I received a copy of this book courtesy of the author.
“A Perfect Square” by Isobel Blackthorn is an Australian novel about two mothers and two daughters. Eccentric artist Harriet has her carefully controlled bohemian-bourgeois lifestyle in the Dandenong Ranges in Victoria upturned when her pianist daughter Ginny moves back home after a breakup. Tension crackles between them as Ginny tries to pry the truth about her father from her mother and they collaborate on a joint exhibition. In the UK, another artist called Judith struggles with her own daughter Madeline, and as the novel progresses the connections between the two families become more and more clear.
This is a dark and fraught story about the complexity of female relationships, and particularly mother-daughter relationships. I found Harriet a particularly fascinating character who straddles privilege and a more modest artistic lifestyle, who balances innate talent against anxiety about originality, and who wants to see her daughter flourish yet feels envy about her daughter’s success. I felt like there was some real honesty in the way that Blackthorn described an artist’s life. Harriet’s self-doubt and reliance on selling her artworks rather than just painting whatever felt very real to me. Blackthorn also explored some interesting ideas about fatherhood, being a single parent, and how much love and affection is the right amount to give to children.

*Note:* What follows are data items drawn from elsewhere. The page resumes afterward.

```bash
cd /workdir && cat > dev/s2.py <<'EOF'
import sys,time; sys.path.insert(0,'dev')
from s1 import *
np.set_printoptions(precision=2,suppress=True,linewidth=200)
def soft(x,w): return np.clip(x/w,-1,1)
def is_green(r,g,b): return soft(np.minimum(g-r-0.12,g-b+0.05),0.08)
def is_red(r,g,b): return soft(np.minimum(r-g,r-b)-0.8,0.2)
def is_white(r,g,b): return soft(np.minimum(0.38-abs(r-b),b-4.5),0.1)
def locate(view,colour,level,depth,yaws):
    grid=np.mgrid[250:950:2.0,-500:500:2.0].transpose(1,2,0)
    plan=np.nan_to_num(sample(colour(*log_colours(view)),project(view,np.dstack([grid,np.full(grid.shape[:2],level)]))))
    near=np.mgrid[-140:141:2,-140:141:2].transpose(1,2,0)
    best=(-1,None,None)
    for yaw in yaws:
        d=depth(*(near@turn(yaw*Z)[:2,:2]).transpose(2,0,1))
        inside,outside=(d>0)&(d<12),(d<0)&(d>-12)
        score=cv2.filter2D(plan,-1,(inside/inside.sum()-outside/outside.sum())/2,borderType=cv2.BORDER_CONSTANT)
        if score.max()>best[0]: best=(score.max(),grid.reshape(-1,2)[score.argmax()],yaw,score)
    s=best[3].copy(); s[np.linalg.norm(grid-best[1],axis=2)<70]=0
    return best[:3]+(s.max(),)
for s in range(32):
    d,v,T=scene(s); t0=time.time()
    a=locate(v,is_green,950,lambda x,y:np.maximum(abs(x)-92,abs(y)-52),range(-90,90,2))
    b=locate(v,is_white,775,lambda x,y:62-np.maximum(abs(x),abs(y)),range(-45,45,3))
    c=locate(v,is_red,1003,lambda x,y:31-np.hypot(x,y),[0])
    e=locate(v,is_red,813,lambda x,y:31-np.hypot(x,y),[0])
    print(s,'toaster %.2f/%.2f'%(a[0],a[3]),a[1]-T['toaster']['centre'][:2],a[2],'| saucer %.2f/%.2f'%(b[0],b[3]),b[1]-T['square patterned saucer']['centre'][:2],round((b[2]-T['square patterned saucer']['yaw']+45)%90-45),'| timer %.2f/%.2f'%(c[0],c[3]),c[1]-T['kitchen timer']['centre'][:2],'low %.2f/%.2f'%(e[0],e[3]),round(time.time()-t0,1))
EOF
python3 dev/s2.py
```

The focus of the novel was definitely on Harriet and Ginny’s relationship, but the second half of the book had much more of a thriller theme. There were two families, but the majority of the story was so much about Harriet and Ginny that Judith and Madeline were effectively only support characters. I think that I would have liked to have seen either equal airtime for Judith and Madeline to better strengthen the overall sense of suspense, or to have removed them altogether and let Harriet and Ginny carry the story by themselves. I also felt a little like Ginny’s two best friends were support characters as well. It seemed like they had no lives of their own outside Ginny’s sphere of perception and I didn’t feel like Ginny had individual relationships with either of them.
A tense story with some difficult yet universal themes, this book gives an interesting perspective into the lifestyle of artists and expectations around motherhood.